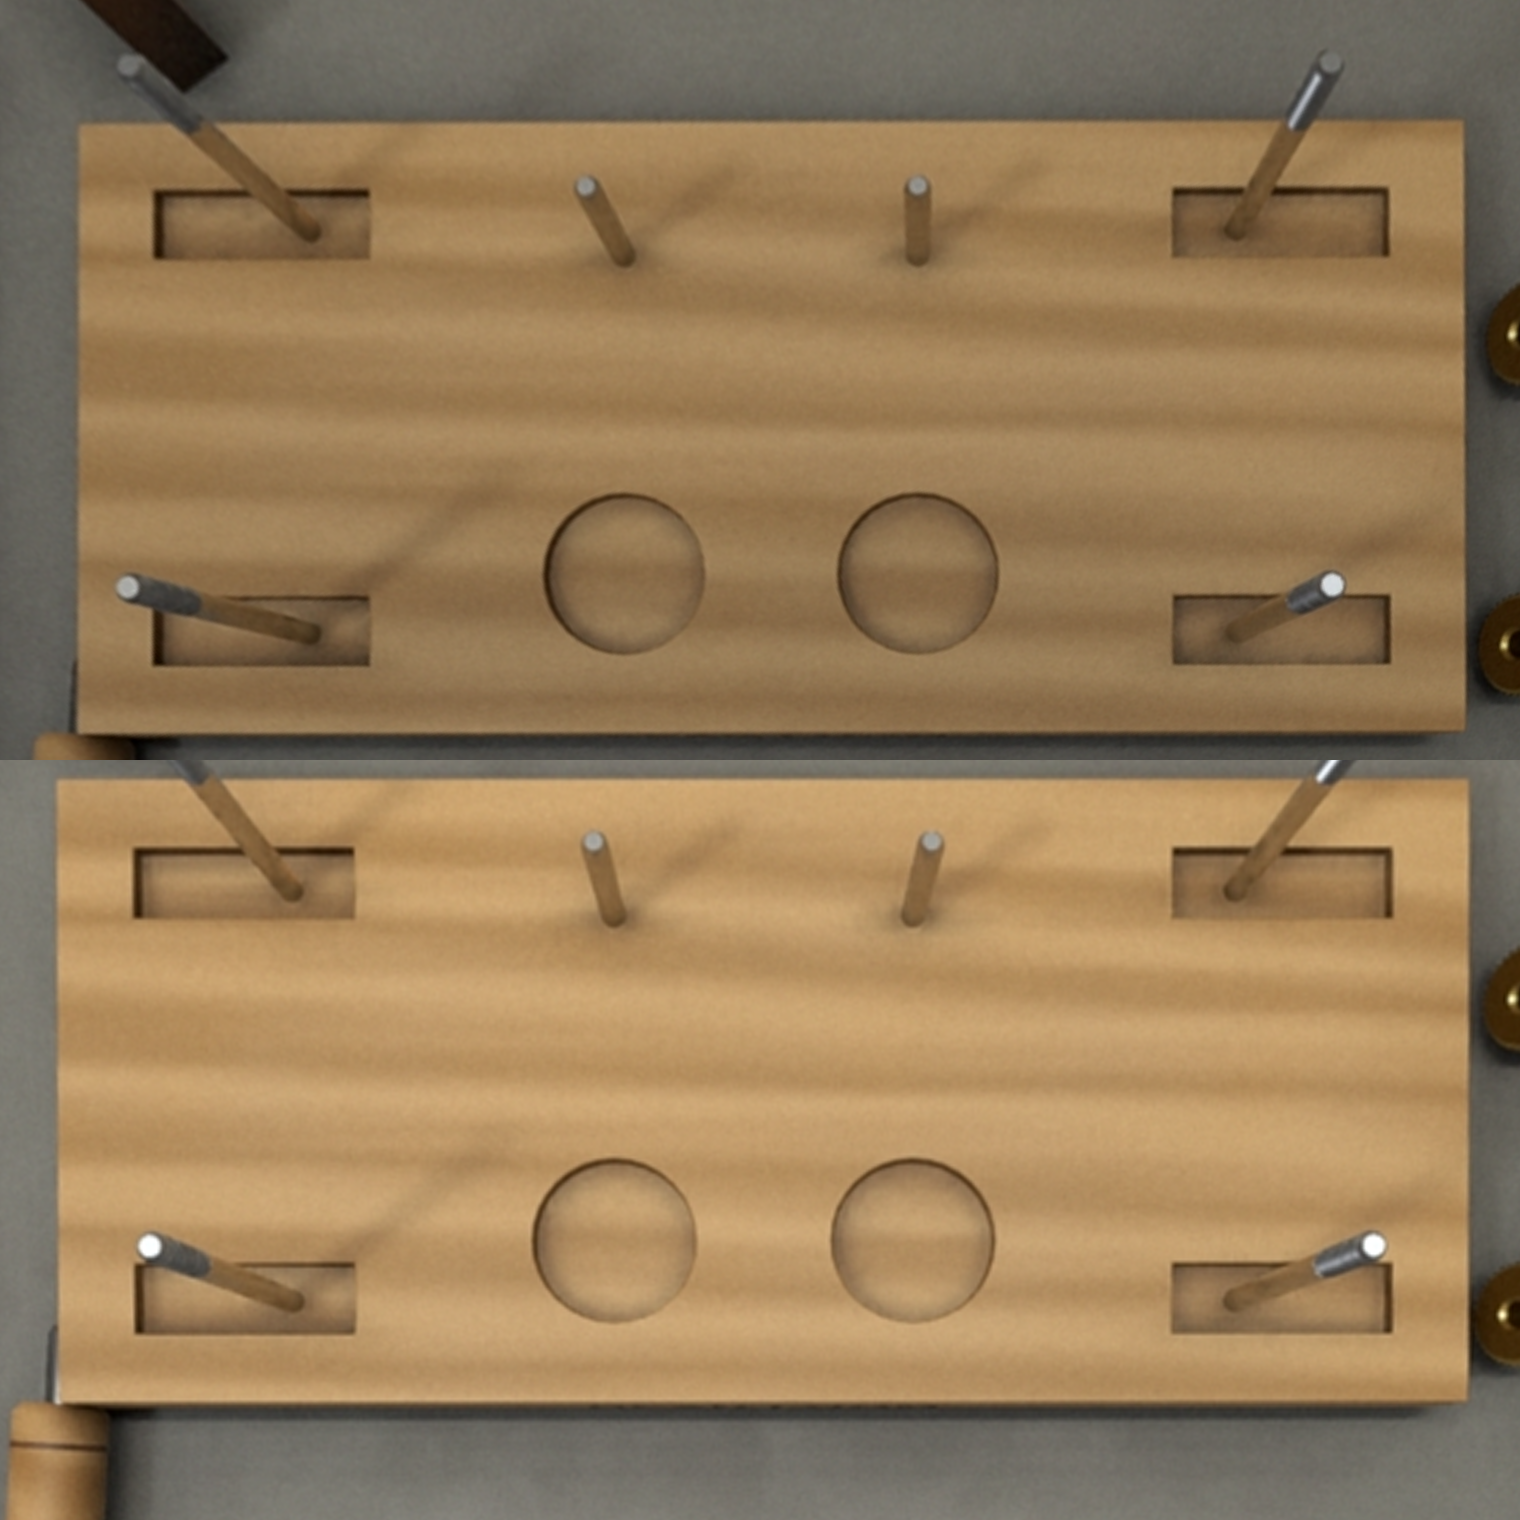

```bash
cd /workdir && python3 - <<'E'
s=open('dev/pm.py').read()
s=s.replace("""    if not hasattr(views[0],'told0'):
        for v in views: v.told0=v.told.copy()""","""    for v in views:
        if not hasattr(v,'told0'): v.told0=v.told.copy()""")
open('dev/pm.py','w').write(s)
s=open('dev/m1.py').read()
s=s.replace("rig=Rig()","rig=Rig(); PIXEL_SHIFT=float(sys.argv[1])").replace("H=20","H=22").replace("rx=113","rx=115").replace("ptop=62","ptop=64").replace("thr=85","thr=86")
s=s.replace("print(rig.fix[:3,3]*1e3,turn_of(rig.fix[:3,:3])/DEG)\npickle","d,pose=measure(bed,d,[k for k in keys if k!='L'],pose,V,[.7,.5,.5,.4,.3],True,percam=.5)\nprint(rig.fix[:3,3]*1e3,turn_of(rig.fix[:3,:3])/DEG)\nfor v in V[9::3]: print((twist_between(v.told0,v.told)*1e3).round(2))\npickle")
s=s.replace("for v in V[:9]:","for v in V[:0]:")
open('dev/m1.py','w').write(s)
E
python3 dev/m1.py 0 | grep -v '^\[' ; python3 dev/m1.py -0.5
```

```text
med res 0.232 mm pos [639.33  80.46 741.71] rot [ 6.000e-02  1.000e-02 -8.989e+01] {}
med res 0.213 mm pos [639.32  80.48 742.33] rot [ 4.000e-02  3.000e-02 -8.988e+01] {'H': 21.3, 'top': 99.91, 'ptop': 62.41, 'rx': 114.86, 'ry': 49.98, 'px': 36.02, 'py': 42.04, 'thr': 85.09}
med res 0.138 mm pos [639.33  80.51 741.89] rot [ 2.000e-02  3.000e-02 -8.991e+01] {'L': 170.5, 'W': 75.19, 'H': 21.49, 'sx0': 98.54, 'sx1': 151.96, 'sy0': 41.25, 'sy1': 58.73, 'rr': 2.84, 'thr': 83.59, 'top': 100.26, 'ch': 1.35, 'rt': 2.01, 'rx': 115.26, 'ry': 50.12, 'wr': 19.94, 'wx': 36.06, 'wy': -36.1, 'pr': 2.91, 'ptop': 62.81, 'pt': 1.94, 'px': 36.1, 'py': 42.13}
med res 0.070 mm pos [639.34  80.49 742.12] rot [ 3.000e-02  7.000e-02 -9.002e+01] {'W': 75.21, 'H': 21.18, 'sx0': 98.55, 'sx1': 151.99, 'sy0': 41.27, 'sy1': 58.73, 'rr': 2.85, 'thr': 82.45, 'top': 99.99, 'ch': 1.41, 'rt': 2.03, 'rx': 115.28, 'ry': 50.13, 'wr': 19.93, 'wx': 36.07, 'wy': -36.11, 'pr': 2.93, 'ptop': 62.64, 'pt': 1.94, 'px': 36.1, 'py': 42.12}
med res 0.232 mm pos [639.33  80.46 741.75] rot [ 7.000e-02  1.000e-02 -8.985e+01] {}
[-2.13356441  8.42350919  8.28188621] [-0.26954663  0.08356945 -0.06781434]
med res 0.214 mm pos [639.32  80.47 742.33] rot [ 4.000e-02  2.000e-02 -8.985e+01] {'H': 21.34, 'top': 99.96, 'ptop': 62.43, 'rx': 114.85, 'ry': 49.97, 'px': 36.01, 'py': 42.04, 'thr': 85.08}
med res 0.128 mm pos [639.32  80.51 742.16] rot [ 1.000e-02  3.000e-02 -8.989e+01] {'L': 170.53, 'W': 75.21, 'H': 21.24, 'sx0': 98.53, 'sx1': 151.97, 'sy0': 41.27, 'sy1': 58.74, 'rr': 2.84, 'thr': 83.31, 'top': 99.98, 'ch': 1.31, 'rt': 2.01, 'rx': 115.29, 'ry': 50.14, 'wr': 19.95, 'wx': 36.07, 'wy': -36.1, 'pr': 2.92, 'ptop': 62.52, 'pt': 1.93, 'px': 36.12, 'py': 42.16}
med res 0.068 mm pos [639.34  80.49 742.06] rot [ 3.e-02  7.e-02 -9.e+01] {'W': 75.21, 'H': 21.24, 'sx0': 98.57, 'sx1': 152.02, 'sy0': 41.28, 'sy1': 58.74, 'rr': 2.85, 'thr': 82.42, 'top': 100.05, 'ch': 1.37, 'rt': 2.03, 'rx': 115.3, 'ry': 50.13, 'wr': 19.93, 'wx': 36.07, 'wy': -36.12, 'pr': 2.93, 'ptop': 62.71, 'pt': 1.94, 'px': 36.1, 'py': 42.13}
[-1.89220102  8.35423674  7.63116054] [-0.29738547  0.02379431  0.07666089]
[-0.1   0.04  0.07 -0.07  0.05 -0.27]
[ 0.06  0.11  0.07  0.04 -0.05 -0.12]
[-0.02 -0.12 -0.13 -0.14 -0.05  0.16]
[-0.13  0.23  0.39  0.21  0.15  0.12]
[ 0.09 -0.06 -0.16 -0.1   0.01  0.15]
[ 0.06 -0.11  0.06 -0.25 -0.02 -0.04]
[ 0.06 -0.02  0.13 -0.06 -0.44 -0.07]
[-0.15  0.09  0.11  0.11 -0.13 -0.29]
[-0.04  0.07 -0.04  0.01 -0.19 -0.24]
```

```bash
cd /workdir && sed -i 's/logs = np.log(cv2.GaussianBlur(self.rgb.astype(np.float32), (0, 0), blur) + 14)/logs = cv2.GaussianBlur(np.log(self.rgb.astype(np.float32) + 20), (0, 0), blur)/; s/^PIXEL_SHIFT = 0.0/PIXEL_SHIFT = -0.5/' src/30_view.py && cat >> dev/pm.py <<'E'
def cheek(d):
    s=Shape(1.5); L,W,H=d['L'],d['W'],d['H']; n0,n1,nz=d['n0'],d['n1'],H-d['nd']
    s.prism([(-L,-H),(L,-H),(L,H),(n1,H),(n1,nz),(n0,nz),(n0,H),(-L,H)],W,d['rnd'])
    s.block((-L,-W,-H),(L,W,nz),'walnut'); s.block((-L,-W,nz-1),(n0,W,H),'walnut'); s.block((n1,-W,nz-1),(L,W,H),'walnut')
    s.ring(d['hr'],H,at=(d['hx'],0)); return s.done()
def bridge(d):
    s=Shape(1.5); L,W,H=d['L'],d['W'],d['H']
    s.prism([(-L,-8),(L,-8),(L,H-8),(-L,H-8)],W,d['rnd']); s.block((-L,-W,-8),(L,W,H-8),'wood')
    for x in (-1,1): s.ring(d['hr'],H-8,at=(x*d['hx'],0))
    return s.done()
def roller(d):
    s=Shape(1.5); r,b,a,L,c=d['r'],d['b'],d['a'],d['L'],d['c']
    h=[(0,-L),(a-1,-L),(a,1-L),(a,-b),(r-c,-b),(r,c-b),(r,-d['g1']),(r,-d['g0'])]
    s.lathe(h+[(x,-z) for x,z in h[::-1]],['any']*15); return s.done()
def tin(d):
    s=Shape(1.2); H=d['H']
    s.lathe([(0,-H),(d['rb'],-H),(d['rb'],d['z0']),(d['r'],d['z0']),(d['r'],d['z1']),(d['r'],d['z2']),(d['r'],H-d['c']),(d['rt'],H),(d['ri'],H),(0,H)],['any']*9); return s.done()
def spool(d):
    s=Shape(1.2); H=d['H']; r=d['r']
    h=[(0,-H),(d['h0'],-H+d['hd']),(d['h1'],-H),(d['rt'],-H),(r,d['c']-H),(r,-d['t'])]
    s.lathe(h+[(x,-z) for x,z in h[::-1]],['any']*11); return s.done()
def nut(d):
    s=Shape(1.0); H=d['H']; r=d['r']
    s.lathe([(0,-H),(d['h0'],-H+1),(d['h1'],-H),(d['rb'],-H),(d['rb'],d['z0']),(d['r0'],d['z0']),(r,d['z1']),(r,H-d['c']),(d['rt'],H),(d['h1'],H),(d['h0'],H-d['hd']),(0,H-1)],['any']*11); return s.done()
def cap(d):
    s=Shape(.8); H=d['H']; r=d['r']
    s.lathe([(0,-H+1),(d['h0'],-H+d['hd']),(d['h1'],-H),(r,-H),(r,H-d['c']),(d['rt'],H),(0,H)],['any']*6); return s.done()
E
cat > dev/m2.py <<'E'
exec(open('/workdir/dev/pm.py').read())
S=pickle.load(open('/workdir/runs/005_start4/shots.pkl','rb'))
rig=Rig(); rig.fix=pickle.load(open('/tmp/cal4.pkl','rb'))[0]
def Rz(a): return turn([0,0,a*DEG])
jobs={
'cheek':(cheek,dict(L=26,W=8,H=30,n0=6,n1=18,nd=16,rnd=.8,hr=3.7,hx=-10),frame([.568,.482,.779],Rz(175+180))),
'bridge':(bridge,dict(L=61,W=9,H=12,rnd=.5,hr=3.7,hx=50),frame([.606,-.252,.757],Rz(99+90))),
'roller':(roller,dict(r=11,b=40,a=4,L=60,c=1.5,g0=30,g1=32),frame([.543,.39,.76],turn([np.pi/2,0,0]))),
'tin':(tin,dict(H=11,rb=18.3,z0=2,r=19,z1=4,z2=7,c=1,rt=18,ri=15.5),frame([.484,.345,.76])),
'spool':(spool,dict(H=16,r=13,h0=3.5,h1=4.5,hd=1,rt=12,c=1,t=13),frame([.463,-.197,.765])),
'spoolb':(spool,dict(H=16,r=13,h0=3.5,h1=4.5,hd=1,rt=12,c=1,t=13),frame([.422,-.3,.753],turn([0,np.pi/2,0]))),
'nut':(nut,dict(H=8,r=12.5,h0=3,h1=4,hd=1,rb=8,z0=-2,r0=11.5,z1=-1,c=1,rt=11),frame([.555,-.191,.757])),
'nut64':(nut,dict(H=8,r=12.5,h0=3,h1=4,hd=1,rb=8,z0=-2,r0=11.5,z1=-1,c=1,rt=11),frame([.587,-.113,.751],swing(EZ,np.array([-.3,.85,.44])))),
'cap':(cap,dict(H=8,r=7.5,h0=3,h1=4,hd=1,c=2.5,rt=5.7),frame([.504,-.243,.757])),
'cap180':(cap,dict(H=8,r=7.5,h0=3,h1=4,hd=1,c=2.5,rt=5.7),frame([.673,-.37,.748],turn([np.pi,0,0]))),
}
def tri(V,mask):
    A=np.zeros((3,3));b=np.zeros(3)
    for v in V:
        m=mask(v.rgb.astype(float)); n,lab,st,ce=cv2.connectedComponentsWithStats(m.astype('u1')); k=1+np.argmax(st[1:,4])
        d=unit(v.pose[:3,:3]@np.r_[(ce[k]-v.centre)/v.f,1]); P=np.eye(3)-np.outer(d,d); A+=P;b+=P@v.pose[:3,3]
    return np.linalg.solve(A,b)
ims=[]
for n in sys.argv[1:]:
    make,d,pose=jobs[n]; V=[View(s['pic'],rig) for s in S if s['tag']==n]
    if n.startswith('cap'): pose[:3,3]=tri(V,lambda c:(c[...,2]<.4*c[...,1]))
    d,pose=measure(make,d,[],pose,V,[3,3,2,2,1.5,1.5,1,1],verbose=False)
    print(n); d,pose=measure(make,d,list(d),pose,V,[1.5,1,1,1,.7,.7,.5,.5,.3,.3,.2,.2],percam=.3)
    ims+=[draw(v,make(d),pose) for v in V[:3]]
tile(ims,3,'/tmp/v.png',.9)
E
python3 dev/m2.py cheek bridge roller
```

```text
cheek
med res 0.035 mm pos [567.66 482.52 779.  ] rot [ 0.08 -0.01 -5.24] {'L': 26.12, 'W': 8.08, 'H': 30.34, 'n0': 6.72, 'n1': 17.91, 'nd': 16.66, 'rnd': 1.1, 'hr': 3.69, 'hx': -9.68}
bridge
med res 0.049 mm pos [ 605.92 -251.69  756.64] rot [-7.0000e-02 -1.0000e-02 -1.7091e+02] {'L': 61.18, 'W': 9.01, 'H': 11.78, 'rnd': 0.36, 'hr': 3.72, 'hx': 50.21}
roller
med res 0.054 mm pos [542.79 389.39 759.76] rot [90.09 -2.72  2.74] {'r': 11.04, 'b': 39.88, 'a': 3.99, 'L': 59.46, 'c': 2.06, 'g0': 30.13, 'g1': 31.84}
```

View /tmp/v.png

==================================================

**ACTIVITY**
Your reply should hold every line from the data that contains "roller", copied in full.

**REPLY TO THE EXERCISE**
def roller(d):
'roller':(roller,dict(r=11,b=40,a=4,L=60,c=1.5,g0=30,g1=32),frame([.543,.39,.76],turn([np.pi/2,0,0]))),
python3 dev/m2.py cheek bridge roller
roller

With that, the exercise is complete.